В 1861 году консилиум врачей признал необходимым длительное лечение за границей. Ланской подал прошение об отпуске на год и в мае увез жену и дочерей за границу. Сменив несколько курортов в Германии, не принесших об­легчения Наталье Николаевне, они переехали осенью в Же­неву, провели зиму 1862 года в Ницце, и здесь здоровье ее значительно поправилось. Врачи, однако, предписали про­вести еще одну зиму в теплом климате. На лето Наталья Ни­колаевна с девочками поехала к Александре Николаевне в Венгрию, а Ланской вернулся на службу в Россию. Имение Бродзяны лежало глубоко в горах, в долине реки Нитры. Здесь еще раз встретились так нежно, преданно любившие друг друга сестры. Это было последнее их свидание... Но и тут бедная Наталья Николаевна не нашла столь необходи­мого ей покоя. Как раз в это время произошел окончатель­ный разрыв супругов Дубельтов. Вот что пишет об этом А. П. Арапова.

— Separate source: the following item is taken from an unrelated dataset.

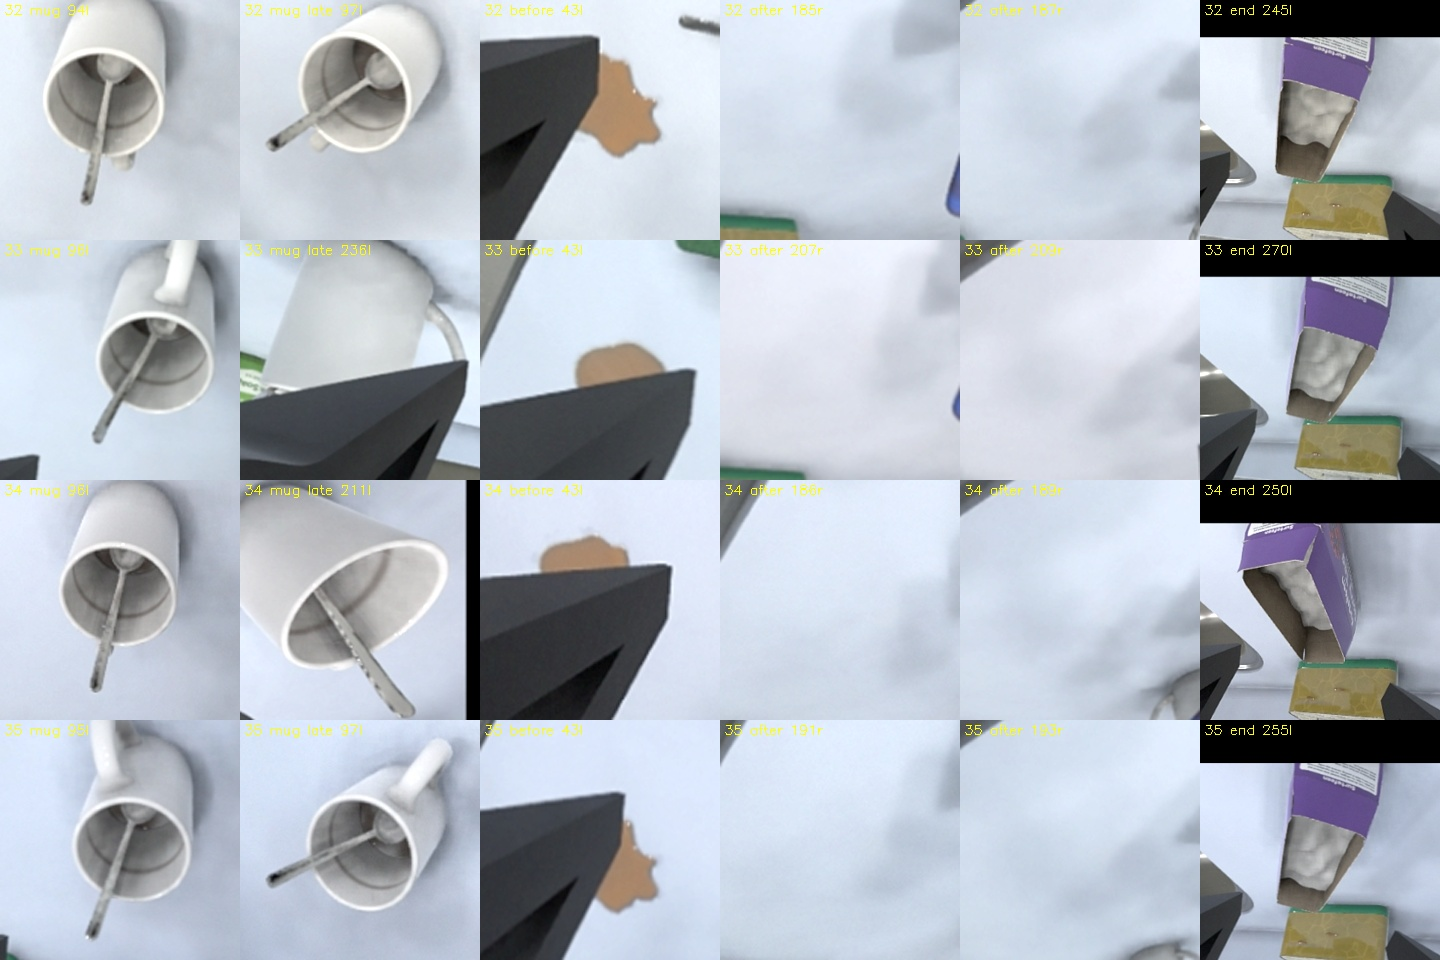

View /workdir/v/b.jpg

«...Дурные отношения между моей сестрой и ее мужем достигли кульминационного пункта; они окончательно ра­зошлись и, заручившись его согласием на развод, она с дву­мя старшими детьми приехала приютиться к матери. Рели­гиозные понятия последней страдали от этого решения, но, считая себя виноватой перед дочерью, она не пыталась да­же отговорить ее. Летние месяцы прошли в постоянных пе­редрягах и нескончаемых волнениях. Дубельт, подавший первый эту мысль жене, вскоре передумал, отказался от данного слова, сам приехал в Венгрию, сперва с повинной, а когда она оказалась безуспешной, то он дал полную волю своему необузданному, бешеному характеру. Тяжело даже вспомнить о происшедших сценах, пока, по твердому насто­янию барона Фризенгофа, он не уехал из его имения, предо­ставив жене временный покой. Положение ее являлось бе­зысходным, будущность беспросветная. Сестра не унывала; ее поддерживала необычайная твердость духа и сила воли, но зато мать мучилась за двоих. Целыми часами бродила она по комнате, словно пыталась заглушить гнетущее горе фи­зической усталостью... Под напором неотвязчивых мыслей она снова стала таять, как свеча, и отец, вернувшийся к нам осенью, с понятной тревогой должен был признать проис­шедшую перемену; забрав с собой сестру и ее детей, мы на­правились в Ниццу».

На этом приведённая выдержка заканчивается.